Bill Clinton may make history as the first President of the United States to return to the White House as the spouse of a new President. Should that happen, he’s already got his First Man style down pat, an evolution that has been decades in the making. Cue up the saxophone, and let's take a trip down memory lane.
Bill had a fierce fashion sense from the time he was a wee toddler. Even then, he clearly knew how to work a room in just a pair of overall shorts—and no shirt.
Bill dabbled in Roy Rogers style as a kid, serving up cowboy realness at the tender age of six. By the late '70s,Bill’s sharp business suits, black hair, and winsome blue-green eyes had become calling cards by the time he became Governor of Arkansas. Did you know he was the youngest U.S. governor in 40 years?
The transition to silver foxhood started by the mid-Eighties, when he was the chairman of the National Governors Association. His suit and tie choices lightened up as his hair started to do the same.
Bill’s smooth jazz flow as a saxophone player made him look like a cool hipster in the early Nineties and did wonders for his first Presidential campaign.
Many of his Commander in Chief suits were made by Martin Greenfield. The Brooklyn tailor also works with Barack Obama, and previously designed for Michael Jackson and Shaquille O’Neal.
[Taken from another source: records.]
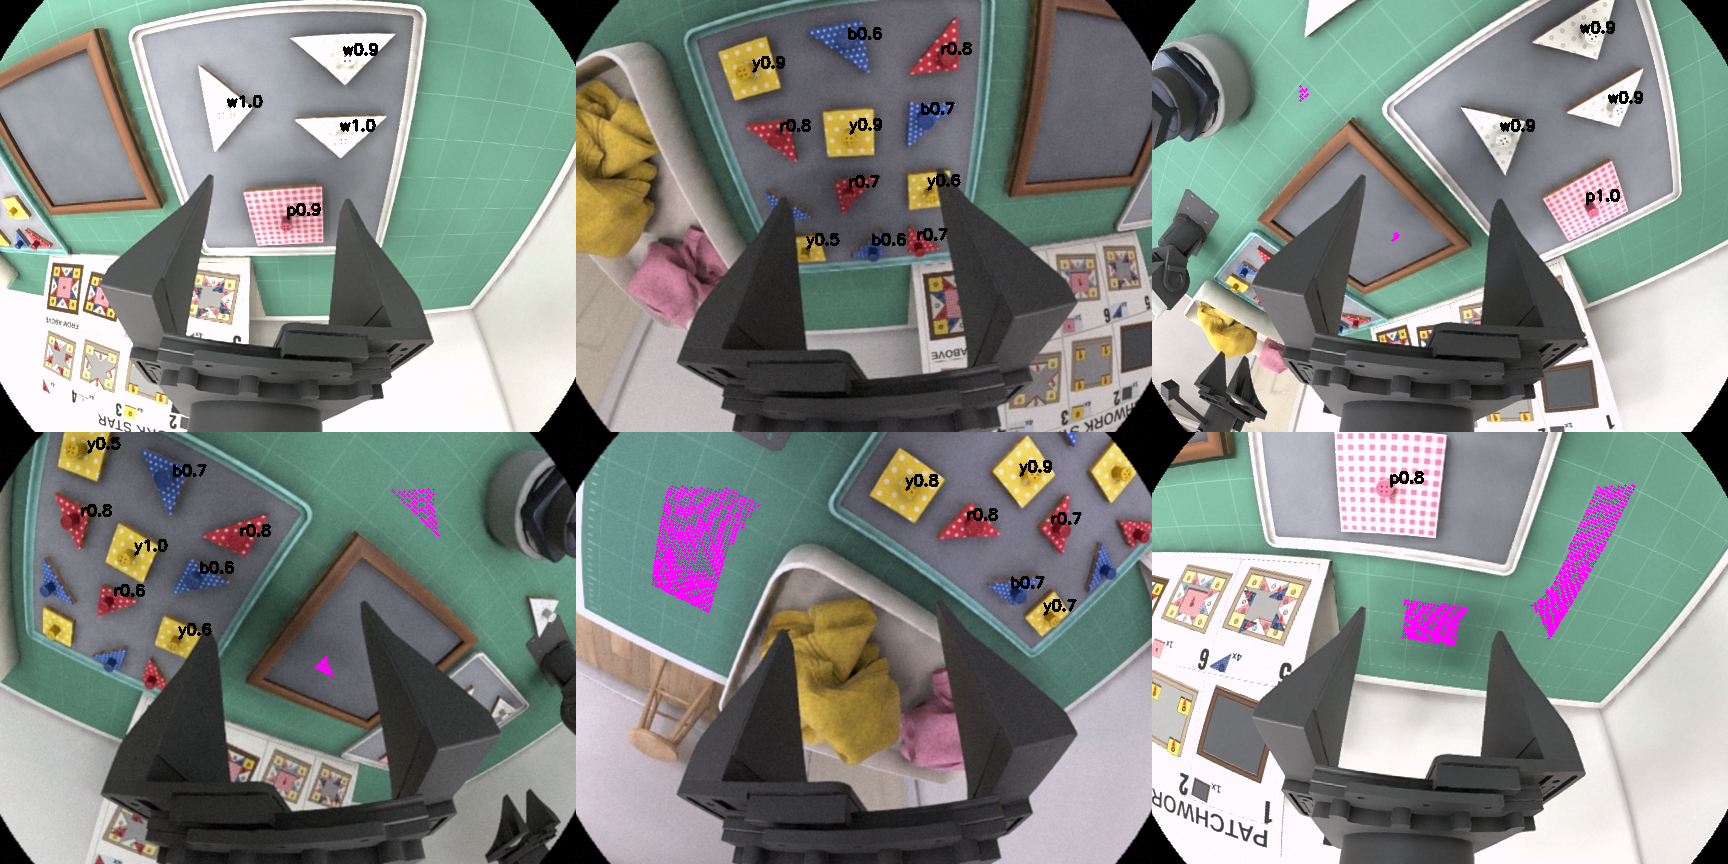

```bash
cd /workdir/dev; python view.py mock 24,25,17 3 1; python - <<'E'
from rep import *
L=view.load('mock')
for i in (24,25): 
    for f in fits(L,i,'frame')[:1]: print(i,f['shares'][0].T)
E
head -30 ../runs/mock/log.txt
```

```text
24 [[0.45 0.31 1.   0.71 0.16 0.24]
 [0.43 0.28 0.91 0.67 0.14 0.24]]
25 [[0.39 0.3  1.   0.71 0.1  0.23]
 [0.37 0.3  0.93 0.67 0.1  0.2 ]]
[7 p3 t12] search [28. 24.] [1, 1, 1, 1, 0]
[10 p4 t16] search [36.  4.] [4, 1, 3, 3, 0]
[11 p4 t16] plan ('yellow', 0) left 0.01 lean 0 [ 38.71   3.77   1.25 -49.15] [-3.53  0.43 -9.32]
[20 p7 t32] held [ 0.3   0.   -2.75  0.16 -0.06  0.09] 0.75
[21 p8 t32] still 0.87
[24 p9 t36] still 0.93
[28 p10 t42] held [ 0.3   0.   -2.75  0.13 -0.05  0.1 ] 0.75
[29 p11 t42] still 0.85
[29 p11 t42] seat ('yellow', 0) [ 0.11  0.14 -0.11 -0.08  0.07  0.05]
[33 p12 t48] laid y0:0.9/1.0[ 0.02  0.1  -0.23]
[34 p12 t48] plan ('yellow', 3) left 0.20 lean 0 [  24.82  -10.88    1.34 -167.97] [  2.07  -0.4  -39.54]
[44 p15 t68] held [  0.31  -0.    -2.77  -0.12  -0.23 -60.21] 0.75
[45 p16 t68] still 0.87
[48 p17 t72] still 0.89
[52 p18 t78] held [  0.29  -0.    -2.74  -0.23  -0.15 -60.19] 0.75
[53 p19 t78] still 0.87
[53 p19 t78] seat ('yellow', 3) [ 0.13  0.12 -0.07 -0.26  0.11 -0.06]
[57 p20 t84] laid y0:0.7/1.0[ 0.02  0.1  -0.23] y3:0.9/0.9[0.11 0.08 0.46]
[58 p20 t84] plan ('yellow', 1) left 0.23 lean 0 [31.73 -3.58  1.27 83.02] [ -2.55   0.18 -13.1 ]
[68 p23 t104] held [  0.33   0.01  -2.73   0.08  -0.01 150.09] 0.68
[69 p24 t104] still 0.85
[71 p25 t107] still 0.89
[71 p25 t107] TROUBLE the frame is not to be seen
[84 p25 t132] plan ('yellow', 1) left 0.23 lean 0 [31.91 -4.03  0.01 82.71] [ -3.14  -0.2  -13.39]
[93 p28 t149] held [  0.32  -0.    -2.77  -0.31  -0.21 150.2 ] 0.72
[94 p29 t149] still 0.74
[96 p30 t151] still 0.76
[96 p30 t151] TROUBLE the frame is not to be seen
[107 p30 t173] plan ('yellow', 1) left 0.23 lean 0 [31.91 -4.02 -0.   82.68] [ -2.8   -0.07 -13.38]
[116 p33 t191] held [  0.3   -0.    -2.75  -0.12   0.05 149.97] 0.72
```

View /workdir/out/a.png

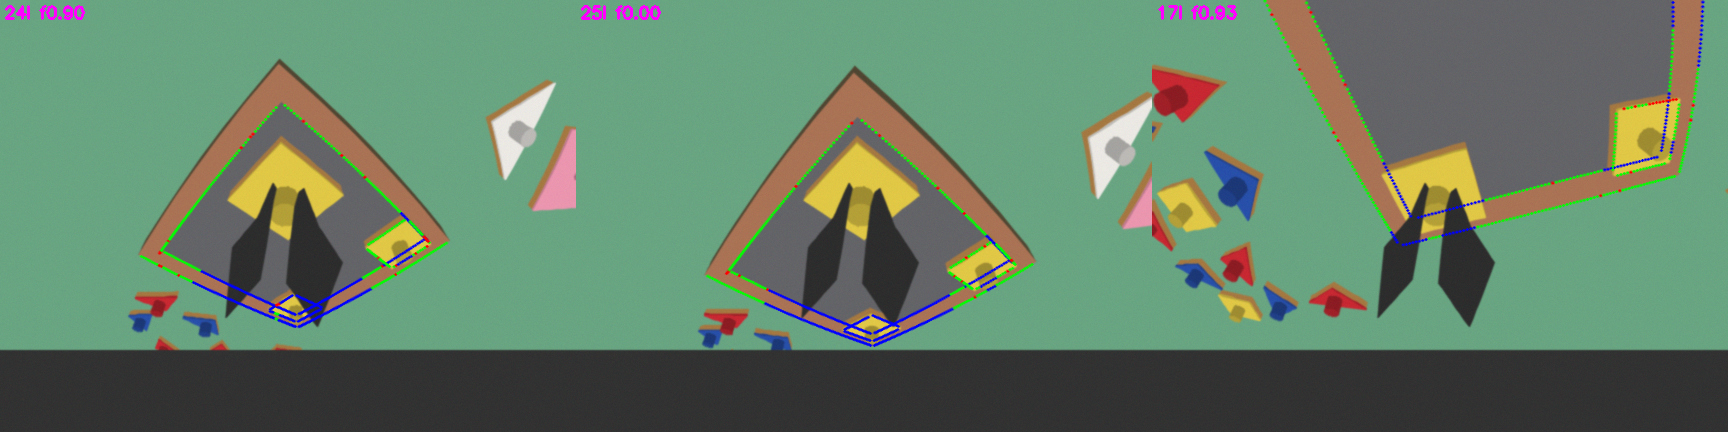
Post-Presidential life, Bill continued to inspire with his humanitarian work. The simple inclusion of Mardi Gras beads over his t-shirt and jeans while visiting the aftermath of Hurricane Katrina in New Orleans showed his heart was with the people.
Bill has slimmed down in recent years and developed a sharp, sporty look—fighting heart disease in the process.
While Hillary has been rumored to have spent six figures on upgrading her wardrobe to run for President, Bill’s early campaign trail appearances in New Hampshire and Iowa found him looking like a humble slice of Americana in flannels and patriotic sweaters.
Now that the big title could be within his wife’s reach, Bill is showing us how he will rock his style as the potentially premiere First Man: Still tailored, but easygoing, with no tie to remind of his past Oval Office look.